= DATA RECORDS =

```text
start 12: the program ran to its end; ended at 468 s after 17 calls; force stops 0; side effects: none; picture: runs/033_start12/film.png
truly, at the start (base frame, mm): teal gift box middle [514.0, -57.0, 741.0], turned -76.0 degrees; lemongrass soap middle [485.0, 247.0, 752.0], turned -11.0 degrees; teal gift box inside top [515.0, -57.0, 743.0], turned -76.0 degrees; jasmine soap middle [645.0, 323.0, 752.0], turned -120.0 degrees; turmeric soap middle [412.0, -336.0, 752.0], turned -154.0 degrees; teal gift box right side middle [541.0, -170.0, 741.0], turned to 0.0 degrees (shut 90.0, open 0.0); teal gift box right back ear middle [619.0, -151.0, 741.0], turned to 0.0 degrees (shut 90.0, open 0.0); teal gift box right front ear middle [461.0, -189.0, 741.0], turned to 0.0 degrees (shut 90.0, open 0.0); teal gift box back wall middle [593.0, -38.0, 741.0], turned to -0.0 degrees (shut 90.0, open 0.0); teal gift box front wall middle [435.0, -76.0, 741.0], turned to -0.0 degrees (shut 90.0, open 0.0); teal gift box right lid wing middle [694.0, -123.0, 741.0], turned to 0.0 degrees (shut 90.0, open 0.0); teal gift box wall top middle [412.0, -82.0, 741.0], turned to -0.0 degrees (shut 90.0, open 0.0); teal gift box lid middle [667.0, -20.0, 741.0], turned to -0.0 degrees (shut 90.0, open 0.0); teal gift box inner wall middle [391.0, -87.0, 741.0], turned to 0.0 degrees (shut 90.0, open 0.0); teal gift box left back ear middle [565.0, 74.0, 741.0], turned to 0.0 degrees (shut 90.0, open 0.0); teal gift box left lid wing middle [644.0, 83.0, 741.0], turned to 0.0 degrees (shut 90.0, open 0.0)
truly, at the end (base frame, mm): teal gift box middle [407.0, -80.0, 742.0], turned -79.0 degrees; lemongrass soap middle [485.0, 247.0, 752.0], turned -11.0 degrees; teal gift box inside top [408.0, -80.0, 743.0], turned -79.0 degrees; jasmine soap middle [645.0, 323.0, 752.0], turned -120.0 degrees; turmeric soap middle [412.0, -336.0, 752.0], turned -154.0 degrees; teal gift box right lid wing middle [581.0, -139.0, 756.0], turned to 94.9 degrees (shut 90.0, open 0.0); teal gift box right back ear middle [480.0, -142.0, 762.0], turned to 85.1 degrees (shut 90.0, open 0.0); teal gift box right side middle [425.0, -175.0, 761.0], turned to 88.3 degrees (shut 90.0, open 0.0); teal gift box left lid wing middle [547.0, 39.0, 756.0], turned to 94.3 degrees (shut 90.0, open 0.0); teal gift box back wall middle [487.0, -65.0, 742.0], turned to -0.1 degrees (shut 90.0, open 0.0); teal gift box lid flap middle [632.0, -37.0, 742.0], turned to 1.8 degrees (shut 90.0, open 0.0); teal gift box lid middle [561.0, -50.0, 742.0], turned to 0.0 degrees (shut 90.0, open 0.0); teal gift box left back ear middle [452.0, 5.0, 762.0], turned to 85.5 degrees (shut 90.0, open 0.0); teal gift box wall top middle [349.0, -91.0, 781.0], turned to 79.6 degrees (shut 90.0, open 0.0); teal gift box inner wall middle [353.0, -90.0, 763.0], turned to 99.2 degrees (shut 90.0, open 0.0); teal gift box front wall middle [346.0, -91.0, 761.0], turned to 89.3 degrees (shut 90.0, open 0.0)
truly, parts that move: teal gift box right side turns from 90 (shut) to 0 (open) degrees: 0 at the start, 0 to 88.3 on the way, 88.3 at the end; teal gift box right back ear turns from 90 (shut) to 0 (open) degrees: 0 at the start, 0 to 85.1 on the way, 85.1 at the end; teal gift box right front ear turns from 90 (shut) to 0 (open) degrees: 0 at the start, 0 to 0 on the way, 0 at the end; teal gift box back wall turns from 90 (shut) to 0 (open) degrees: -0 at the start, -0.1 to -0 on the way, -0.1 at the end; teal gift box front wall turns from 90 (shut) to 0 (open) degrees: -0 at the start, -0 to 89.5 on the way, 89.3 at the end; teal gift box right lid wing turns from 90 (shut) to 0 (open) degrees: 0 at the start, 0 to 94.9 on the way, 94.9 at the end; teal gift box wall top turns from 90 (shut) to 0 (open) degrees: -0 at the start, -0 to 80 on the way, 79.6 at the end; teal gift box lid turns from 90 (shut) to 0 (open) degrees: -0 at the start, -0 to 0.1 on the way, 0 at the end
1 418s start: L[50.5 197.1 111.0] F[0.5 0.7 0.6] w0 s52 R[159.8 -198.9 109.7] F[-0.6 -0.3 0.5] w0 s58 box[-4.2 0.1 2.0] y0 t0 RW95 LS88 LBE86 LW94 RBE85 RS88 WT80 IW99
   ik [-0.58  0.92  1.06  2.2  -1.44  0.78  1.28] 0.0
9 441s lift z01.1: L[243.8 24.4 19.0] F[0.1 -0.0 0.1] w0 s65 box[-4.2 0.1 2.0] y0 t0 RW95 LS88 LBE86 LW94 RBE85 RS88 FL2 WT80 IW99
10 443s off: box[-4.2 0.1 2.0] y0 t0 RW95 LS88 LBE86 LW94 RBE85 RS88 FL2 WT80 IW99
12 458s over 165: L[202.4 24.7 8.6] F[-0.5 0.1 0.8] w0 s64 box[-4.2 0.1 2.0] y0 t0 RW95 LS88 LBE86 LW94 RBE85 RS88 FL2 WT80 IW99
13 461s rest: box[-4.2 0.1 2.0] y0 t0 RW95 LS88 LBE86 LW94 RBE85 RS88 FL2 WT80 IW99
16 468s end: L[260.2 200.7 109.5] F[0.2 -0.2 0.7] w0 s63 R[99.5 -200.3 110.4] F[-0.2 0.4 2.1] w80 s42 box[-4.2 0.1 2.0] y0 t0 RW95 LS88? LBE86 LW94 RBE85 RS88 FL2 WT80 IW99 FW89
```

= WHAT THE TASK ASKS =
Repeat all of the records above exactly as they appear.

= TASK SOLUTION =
```text
start 12: the program ran to its end; ended at 468 s after 17 calls; force stops 0; side effects: none; picture: runs/033_start12/film.png
truly, at the start (base frame, mm): teal gift box middle [514.0, -57.0, 741.0], turned -76.0 degrees; lemongrass soap middle [485.0, 247.0, 752.0], turned -11.0 degrees; teal gift box inside top [515.0, -57.0, 743.0], turned -76.0 degrees; jasmine soap middle [645.0, 323.0, 752.0], turned -120.0 degrees; turmeric soap middle [412.0, -336.0, 752.0], turned -154.0 degrees; teal gift box right side middle [541.0, -170.0, 741.0], turned to 0.0 degrees (shut 90.0, open 0.0); teal gift box right back ear middle [619.0, -151.0, 741.0], turned to 0.0 degrees (shut 90.0, open 0.0); teal gift box right front ear middle [461.0, -189.0, 741.0], turned to 0.0 degrees (shut 90.0, open 0.0); teal gift box back wall middle [593.0, -38.0, 741.0], turned to -0.0 degrees (shut 90.0, open 0.0); teal gift box front wall middle [435.0, -76.0, 741.0], turned to -0.0 degrees (shut 90.0, open 0.0); teal gift box right lid wing middle [694.0, -123.0, 741.0], turned to 0.0 degrees (shut 90.0, open 0.0); teal gift box wall top middle [412.0, -82.0, 741.0], turned to -0.0 degrees (shut 90.0, open 0.0); teal gift box lid middle [667.0, -20.0, 741.0], turned to -0.0 degrees (shut 90.0, open 0.0); teal gift box inner wall middle [391.0, -87.0, 741.0], turned to 0.0 degrees (shut 90.0, open 0.0); teal gift box left back ear middle [565.0, 74.0, 741.0], turned to 0.0 degrees (shut 90.0, open 0.0); teal gift box left lid wing middle [644.0, 83.0, 741.0], turned to 0.0 degrees (shut 90.0, open 0.0)
truly, at the end (base frame, mm): teal gift box middle [407.0, -80.0, 742.0], turned -79.0 degrees; lemongrass soap middle [485.0, 247.0, 752.0], turned -11.0 degrees; teal gift box inside top [408.0, -80.0, 743.0], turned -79.0 degrees; jasmine soap middle [645.0, 323.0, 752.0], turned -120.0 degrees; turmeric soap middle [412.0, -336.0, 752.0], turned -154.0 degrees; teal gift box right lid wing middle [581.0, -139.0, 756.0], turned to 94.9 degrees (shut 90.0, open 0.0); teal gift box right back ear middle [480.0, -142.0, 762.0], turned to 85.1 degrees (shut 90.0, open 0.0); teal gift box right side middle [425.0, -175.0, 761.0], turned to 88.3 degrees (shut 90.0, open 0.0); teal gift box left lid wing middle [547.0, 39.0, 756.0], turned to 94.3 degrees (shut 90.0, open 0.0); teal gift box back wall middle [487.0, -65.0, 742.0], turned to -0.1 degrees (shut 90.0, open 0.0); teal gift box lid flap middle [632.0, -37.0, 742.0], turned to 1.8 degrees (shut 90.0, open 0.0); teal gift box lid middle [561.0, -50.0, 742.0], turned to 0.0 degrees (shut 90.0, open 0.0); teal gift box left back ear middle [452.0, 5.0, 762.0], turned to 85.5 degrees (shut 90.0, open 0.0); teal gift box wall top middle [349.0, -91.0, 781.0], turned to 79.6 degrees (shut 90.0, open 0.0); teal gift box inner wall middle [353.0, -90.0, 763.0], turned to 99.2 degrees (shut 90.0, open 0.0); teal gift box front wall middle [346.0, -91.0, 761.0], turned to 89.3 degrees (shut 90.0, open 0.0)
truly, parts that move: teal gift box right side turns from 90 (shut) to 0 (open) degrees: 0 at the start, 0 to 88.3 on the way, 88.3 at the end; teal gift box right back ear turns from 90 (shut) to 0 (open) degrees: 0 at the start, 0 to 85.1 on the way, 85.1 at the end; teal gift box right front ear turns from 90 (shut) to 0 (open) degrees: 0 at the start, 0 to 0 on the way, 0 at the end; teal gift box back wall turns from 90 (shut) to 0 (open) degrees: -0 at the start, -0.1 to -0 on the way, -0.1 at the end; teal gift box front wall turns from 90 (shut) to 0 (open) degrees: -0 at the start, -0 to 89.5 on the way, 89.3 at the end; teal gift box right lid wing turns from 90 (shut) to 0 (open) degrees: 0 at the start, 0 to 94.9 on the way, 94.9 at the end; teal gift box wall top turns from 90 (shut) to 0 (open) degrees: -0 at the start, -0 to 80 on the way, 79.6 at the end; teal gift box lid turns from 90 (shut) to 0 (open) degrees: -0 at the start, -0 to 0.1 on the way, 0 at the end
1 418s start: L[50.5 197.1 111.0] F[0.5 0.7 0.6] w0 s52 R[159.8 -198.9 109.7] F[-0.6 -0.3 0.5] w0 s58 box[-4.2 0.1 2.0] y0 t0 RW95 LS88 LBE86 LW94 RBE85 RS88 WT80 IW99
   ik [-0.58  0.92  1.06  2.2  -1.44  0.78  1.28] 0.0
9 441s lift z01.1: L[243.8 24.4 19.0] F[0.1 -0.0 0.1] w0 s65 box[-4.2 0.1 2.0] y0 t0 RW95 LS88 LBE86 LW94 RBE85 RS88 FL2 WT80 IW99
10 443s off: box[-4.2 0.1 2.0] y0 t0 RW95 LS88 LBE86 LW94 RBE85 RS88 FL2 WT80 IW99
12 458s over 165: L[202.4 24.7 8.6] F[-0.5 0.1 0.8] w0 s64 box[-4.2 0.1 2.0] y0 t0 RW95 LS88 LBE86 LW94 RBE85 RS88 FL2 WT80 IW99
13 461s rest: box[-4.2 0.1 2.0] y0 t0 RW95 LS88 LBE86 LW94 RBE85 RS88 FL2 WT80 IW99
16 468s end: L[260.2 200.7 109.5] F[0.2 -0.2 0.7] w0 s63 R[99.5 -200.3 110.4] F[-0.2 0.4 2.1] w80 s42 box[-4.2 0.1 2.0] y0 t0 RW95 LS88? LBE86 LW94 RBE85 RS88 FL2 WT80 IW99 FW89
```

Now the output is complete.